At one point he found a whole sheet of blank paper with a pencil on top of it. Grabbing the writing material, he began to write—as small as he could—verses and songs, and when he finished, he posted them on the wall. When the guard found the paper, he was so angry, he told the man he would be executed. As he was being led to his execution, hundreds of prisoners stood in their cages, facing east, and began singing the song they had heard the believer sing every morning. The guard became so frightened by who this man was they were executing, he was released from prison.
“The Bible commands us to pray for believers in persecution when they can no longer stand,” Ripkin said. “Persecuted believers know Jesus, know the power of prayer and fasting, have learned large portions of God’s Word and kept it in their hearts, as well as large portions of their own Christian music. They know their suffering is for Jesus and persecution is normal. They have claimed their freedom and lost their fear.”
Ripkin emphasized that the Bible you can recreate is really the only Bible you have.
“You don’t have to smuggle Bibles into Saudi Arabia if you are the container for it,” he explained.
Ripkin noted that while fear is the biggest tool Satan has, about 70 percent of those who practice their faith live in persecution.

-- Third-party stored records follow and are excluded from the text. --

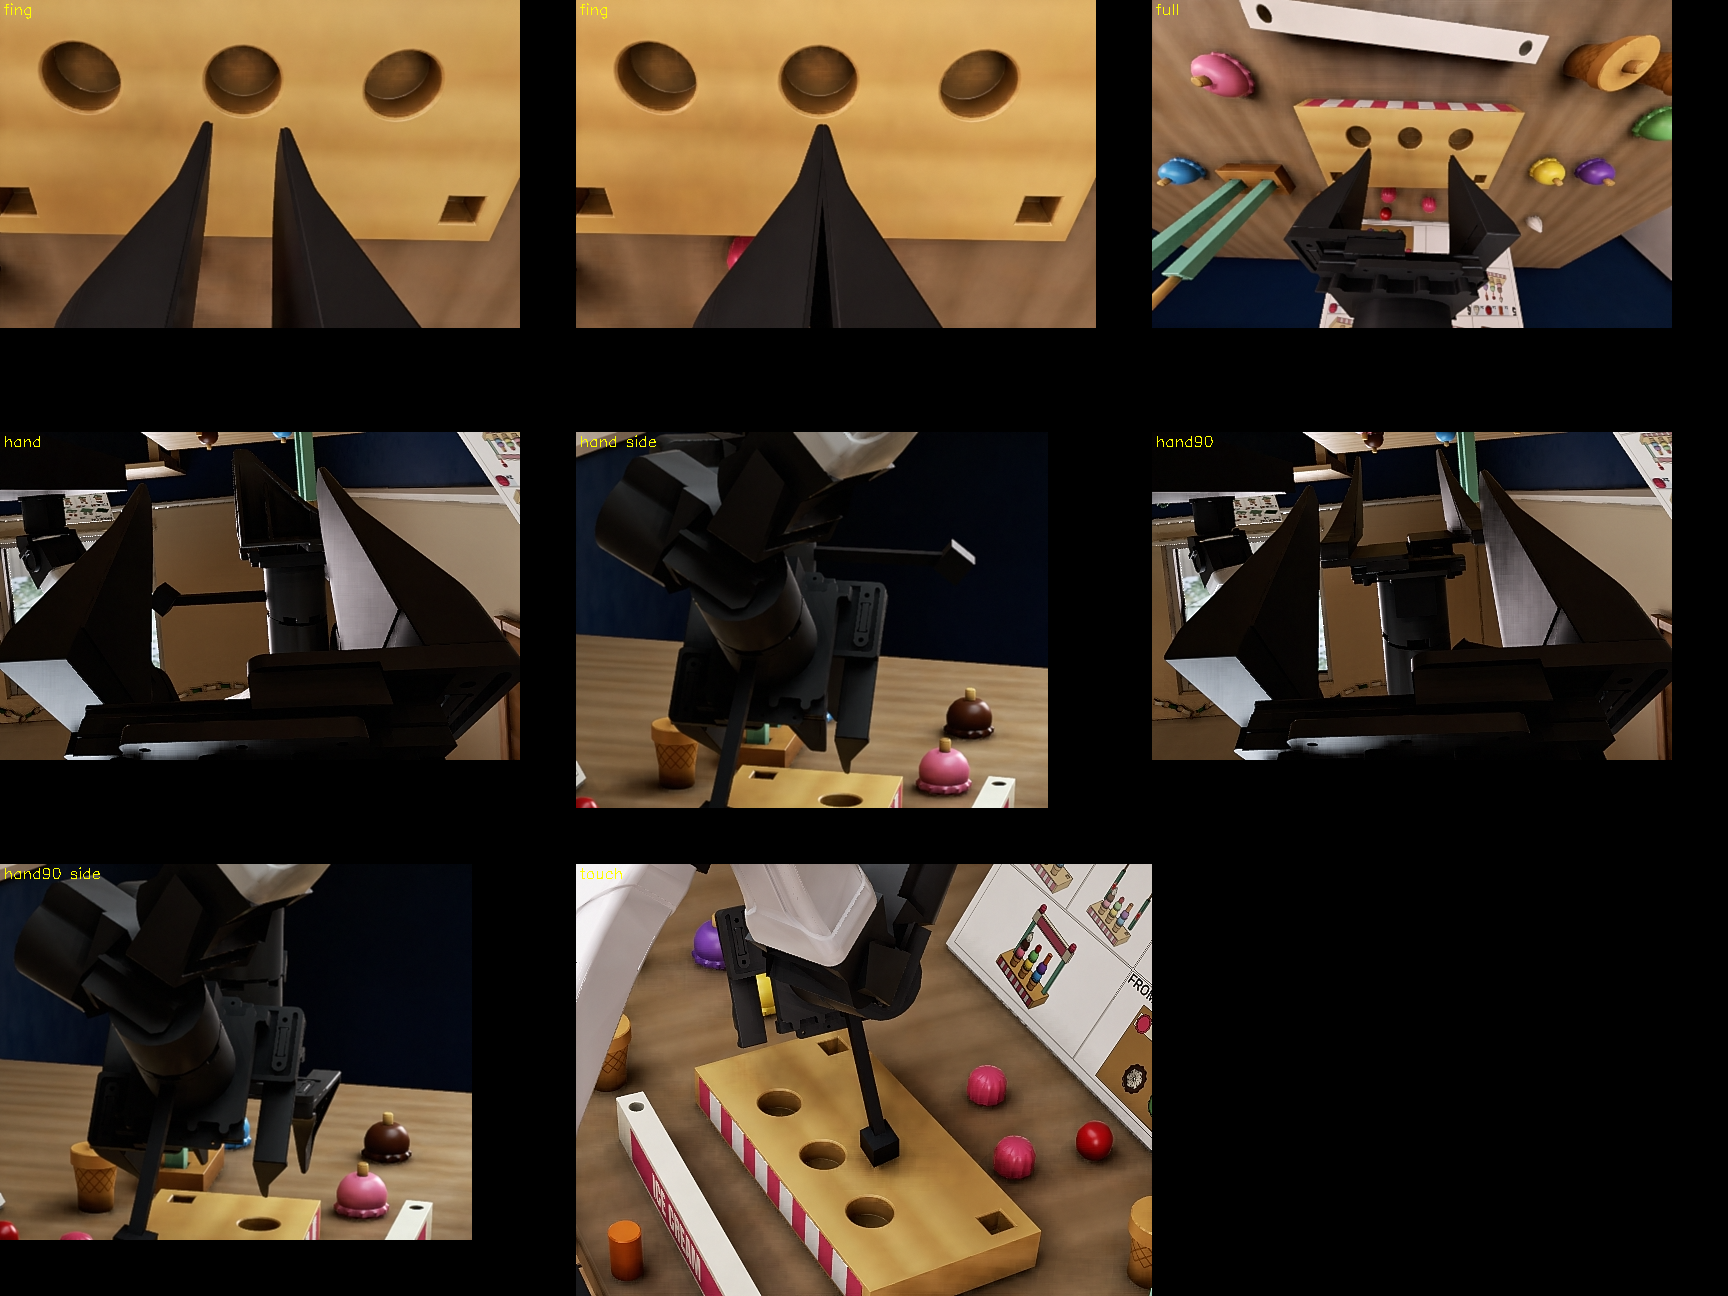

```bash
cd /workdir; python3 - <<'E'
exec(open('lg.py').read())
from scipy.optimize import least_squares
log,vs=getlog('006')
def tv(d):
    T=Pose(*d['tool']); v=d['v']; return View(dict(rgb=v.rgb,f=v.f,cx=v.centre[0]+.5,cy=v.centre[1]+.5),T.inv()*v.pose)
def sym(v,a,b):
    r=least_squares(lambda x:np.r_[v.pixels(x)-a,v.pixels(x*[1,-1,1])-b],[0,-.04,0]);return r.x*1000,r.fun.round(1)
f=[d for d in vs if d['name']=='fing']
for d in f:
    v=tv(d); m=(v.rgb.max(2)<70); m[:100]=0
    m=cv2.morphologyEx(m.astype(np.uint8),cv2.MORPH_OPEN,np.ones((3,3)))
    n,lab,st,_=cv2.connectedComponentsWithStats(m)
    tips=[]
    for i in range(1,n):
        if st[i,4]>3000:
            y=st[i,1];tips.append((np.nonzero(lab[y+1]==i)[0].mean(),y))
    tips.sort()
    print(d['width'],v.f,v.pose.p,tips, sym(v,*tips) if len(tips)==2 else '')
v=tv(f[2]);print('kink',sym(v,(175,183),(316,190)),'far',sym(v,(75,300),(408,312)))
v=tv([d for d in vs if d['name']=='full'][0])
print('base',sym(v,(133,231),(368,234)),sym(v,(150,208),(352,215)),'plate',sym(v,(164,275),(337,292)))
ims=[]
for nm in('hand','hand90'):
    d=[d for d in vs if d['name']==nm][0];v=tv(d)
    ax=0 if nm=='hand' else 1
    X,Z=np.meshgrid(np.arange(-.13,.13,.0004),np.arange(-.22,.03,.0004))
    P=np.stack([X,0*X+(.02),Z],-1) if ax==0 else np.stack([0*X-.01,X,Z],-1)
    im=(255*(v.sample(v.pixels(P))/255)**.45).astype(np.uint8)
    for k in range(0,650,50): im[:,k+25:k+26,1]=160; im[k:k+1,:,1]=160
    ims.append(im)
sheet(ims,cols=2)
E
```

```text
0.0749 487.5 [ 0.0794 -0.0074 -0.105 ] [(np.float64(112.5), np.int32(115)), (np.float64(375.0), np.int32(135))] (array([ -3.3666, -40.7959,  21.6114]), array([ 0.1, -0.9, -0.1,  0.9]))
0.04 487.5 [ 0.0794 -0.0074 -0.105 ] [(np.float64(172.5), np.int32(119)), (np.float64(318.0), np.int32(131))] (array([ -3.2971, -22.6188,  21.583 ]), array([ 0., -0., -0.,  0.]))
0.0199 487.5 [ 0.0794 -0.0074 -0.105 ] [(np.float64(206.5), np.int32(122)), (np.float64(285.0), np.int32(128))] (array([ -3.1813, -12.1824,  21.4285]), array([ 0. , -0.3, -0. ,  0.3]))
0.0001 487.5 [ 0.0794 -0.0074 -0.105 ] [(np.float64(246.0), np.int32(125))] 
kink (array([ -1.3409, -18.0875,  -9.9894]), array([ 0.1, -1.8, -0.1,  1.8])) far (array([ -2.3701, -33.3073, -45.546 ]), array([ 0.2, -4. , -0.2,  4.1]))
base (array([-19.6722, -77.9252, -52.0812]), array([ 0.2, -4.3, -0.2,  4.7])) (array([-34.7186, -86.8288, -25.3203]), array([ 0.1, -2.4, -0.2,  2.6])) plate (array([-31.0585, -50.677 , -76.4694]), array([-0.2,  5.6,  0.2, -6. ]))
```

On Saturday morning, King was honored for her 10 years of service as women’s ministries specialist with a slide show highlighting her years, two scrapbooks of photos, letters and commendations from women across the state and a quilt made from T-shirts from the all 10 retreats she has led.
“God continues to work in the hearts of women through this event,” said King. “I love that more than 200 churches gather together under one roof for worship, and leave with a reignited passion to follow Him.”
King added that this event could not happen without the tireless efforts of a volunteer planning team and the number of volunteers who serve.
“Many of our volunteers come back year after year because they love to see women grow in their walk with the Lord,” she said.
Churches winning prizes for having the most women in attendance were Del City, First Southern; Edmond, Waterloo Road and Moore, First. Smaller in attendance churches with the biggest groups were Sentinel, First; Geronimo, First and Arapaho, First.
Through the event, powerful times of worship through music were led by Marcy Priest. In addition, ladies were able to view a sneak preview of the new Kendrick Brothers movie, “War Room.”
Next year’s retreat will be April 22-23 with special guests Liz Curtis Higgs and Lisa Harper.